Programmer and 3D Artist

Some options:

Paid accounts help a lot. Getting an account banned means they've got to pay again for another account, and the money helps you afford to police it. Some people will keep coming back and paying funds, but at least you're getting revenue from it.

Community self-moderation is helpful, but doesn't scale well. Having a group of trusted individuals who can help with moderation can work extremely well, but making sure you can trust them and having a uniform standard for community volunteers to follow can be difficult. The larger the community the more difficult it becomes.

Sorting by traits is often helpful. People who are generally offensive to others tend to not be bothered when matched with others whose behavior is generally offensive. Similarly cheaters tend not to mind other cheaters so much. Some large games with matchmaking servers will introduce hidden variables for both. While you are matched in part by ping time and skill level, you can also be matched on hidden values of player complaints and suspected cheats.

Not only do you have players in the same skill level (say a skill level ranking of around 3000 for a certain game), they would also all have similar levels of player complaints (all of them are complaint-free, or all of them have about a 20% complaint level, or all of them have a 60% complaint level), or similar level of cheat estimations. The cheat one has interesting side effects, as you don't know if a player has an 70% headshot rate because they're really skilled or because they've got an aimbot with a built-in error to help escape aimbot detection, but either way, the two get clustered together as they are effectively the same skill level.

fleabay said:

Nerf their connection bandwidth to an unenjoyable level, don't ban them.
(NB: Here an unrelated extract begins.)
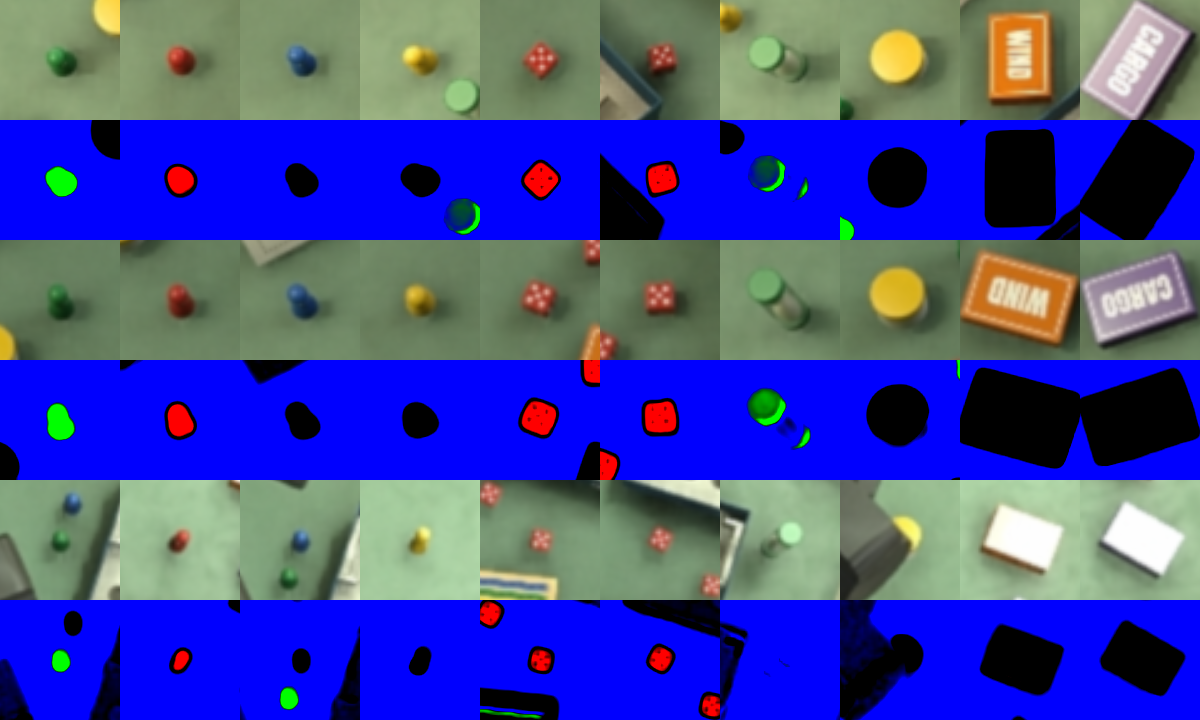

Also make their game experience miserable if they are serious about the game. Such as in an FPS make their hitbox HUGE. Just don't make anything too obvious. They will just disconnect and reconnect not knowing they are being gimped. I think this is a version of shadow banning.

Genius! love that.

Kind Regards

-Stu-

fleabay said:

Nerf their connection bandwidth to an unenjoyable level, don't ban them. Also make their game experience miserable if they are serious about the game. Such as in an FPS make their hitbox HUGE. Just don't make anything too obvious. They will just disconnect and reconnect not knowing they are being gimped. I think this is a version of shadow banning.

This is my favorite one, thanks! I'll see what I can do!

@CosmosAblaze sorry to hear your having a rough time buddy. spending all that time on a game for a bunch of idiots to spoil it. just out of interest what is your game?

Kind Regards

-Stu-

So it isn't exactly my game, but it's a game that I'm really invested into and really want to see thrive. It's called Tank Trouble (beta.tanktrouble.com). I wanted ideas to give to the developers so that the recent toxicity could be stopped.

Honey pot approach? Put up a duplicate site and let them cannibalize each others?

CosmosAblaze said:
"What can I do about a group of toxic people in my game? … So it isn't exactly my game"

Oh. Fun. So, do you have some sort of a relationship with the developers of the game? Other than as user of the game?

-- Tom Sloper -- sloperama.com

I have really good relationships with some of the moderators, who have a relationship with the developers.